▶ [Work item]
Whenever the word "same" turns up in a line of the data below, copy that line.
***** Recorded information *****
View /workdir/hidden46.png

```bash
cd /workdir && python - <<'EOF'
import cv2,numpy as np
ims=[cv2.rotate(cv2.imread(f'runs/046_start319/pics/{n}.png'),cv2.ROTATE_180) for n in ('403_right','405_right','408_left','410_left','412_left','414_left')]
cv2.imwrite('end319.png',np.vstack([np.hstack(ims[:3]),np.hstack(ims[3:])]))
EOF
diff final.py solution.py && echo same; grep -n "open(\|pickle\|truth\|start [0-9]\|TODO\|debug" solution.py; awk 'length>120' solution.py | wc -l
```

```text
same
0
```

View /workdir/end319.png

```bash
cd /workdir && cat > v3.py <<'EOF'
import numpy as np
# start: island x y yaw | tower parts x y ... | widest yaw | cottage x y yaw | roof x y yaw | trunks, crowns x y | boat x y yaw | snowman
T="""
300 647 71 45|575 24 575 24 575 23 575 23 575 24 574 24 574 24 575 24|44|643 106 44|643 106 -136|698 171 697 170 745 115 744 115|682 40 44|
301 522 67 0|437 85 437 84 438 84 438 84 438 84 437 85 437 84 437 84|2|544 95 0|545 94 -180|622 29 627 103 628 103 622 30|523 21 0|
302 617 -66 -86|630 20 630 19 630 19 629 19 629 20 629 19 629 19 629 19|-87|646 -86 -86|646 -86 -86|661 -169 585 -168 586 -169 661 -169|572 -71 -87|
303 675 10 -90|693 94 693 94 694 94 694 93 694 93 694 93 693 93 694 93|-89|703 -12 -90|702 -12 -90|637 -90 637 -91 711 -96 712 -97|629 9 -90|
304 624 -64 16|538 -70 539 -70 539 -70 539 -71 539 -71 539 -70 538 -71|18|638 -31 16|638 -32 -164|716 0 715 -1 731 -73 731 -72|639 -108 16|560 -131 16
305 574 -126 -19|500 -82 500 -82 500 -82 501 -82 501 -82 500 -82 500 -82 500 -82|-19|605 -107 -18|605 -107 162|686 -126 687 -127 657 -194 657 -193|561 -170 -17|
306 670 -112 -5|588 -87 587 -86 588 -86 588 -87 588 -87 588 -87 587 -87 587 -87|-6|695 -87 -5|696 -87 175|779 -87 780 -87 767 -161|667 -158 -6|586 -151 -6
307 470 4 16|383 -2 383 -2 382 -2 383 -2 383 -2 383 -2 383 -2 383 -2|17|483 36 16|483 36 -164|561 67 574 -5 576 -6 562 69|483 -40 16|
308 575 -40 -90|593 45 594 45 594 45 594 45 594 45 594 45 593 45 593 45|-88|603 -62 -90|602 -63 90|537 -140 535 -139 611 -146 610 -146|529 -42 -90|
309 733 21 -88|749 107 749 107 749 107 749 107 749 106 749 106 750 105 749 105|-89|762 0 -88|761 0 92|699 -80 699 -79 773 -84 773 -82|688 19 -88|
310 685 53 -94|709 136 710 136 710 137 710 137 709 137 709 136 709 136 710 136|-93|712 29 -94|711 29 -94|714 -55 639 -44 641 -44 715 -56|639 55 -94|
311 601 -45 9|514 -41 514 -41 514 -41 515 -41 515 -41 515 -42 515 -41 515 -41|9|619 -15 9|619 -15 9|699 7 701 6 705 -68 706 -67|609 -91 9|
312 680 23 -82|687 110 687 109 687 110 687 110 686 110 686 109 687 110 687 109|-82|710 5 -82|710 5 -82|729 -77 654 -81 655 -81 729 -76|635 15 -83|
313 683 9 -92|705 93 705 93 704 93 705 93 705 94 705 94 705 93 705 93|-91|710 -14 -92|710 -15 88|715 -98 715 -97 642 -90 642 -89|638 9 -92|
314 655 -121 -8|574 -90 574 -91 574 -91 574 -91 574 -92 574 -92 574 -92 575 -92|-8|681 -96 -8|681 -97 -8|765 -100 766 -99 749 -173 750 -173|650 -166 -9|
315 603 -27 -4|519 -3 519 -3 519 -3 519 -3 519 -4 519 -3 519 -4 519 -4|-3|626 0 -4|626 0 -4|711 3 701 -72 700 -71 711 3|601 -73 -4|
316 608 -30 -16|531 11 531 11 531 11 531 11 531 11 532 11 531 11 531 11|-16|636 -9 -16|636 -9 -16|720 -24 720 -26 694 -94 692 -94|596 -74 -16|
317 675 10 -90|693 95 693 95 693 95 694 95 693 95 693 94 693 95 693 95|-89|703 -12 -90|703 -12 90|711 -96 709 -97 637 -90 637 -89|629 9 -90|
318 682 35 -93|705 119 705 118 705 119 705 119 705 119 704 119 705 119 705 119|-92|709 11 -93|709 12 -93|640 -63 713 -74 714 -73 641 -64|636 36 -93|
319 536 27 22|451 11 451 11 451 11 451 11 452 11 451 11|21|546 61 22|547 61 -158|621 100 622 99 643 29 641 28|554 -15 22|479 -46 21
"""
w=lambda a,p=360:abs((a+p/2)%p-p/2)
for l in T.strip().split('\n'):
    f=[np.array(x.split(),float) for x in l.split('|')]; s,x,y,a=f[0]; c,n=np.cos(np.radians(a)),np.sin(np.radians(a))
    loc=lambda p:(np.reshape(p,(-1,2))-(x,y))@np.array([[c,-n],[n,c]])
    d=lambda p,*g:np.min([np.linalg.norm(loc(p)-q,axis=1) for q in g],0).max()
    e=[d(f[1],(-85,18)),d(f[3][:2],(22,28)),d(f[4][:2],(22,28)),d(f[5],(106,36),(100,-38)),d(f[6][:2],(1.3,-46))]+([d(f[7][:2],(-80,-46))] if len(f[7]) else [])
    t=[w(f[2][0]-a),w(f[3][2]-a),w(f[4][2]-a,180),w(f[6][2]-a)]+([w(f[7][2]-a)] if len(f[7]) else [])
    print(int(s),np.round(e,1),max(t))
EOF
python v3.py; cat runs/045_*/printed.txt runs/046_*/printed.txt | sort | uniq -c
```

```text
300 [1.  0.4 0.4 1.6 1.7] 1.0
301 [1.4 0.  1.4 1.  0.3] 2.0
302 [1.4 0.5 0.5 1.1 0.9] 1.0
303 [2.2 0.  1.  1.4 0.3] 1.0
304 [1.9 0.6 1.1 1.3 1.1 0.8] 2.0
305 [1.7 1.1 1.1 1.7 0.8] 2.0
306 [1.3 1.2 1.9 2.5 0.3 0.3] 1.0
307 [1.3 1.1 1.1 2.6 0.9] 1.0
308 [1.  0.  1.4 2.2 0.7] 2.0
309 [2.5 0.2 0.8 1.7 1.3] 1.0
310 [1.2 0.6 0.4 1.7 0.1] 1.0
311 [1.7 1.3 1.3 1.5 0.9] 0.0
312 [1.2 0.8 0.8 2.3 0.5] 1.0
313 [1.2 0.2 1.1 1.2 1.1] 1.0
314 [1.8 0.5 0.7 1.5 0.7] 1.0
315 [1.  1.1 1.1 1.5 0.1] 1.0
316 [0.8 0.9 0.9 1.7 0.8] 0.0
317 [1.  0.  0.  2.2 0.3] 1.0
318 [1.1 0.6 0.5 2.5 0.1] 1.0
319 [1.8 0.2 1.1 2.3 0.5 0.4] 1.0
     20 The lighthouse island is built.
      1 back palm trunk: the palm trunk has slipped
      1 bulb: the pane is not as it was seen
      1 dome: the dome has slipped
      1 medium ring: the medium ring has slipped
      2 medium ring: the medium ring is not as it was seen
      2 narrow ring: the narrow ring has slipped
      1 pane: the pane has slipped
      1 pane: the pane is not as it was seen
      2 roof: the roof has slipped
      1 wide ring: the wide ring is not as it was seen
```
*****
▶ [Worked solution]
diff final.py solution.py && echo same; grep -n "open(\|pickle\|truth\|start [0-9]\|TODO\|debug" solution.py; awk 'length>120' solution.py | wc -l
same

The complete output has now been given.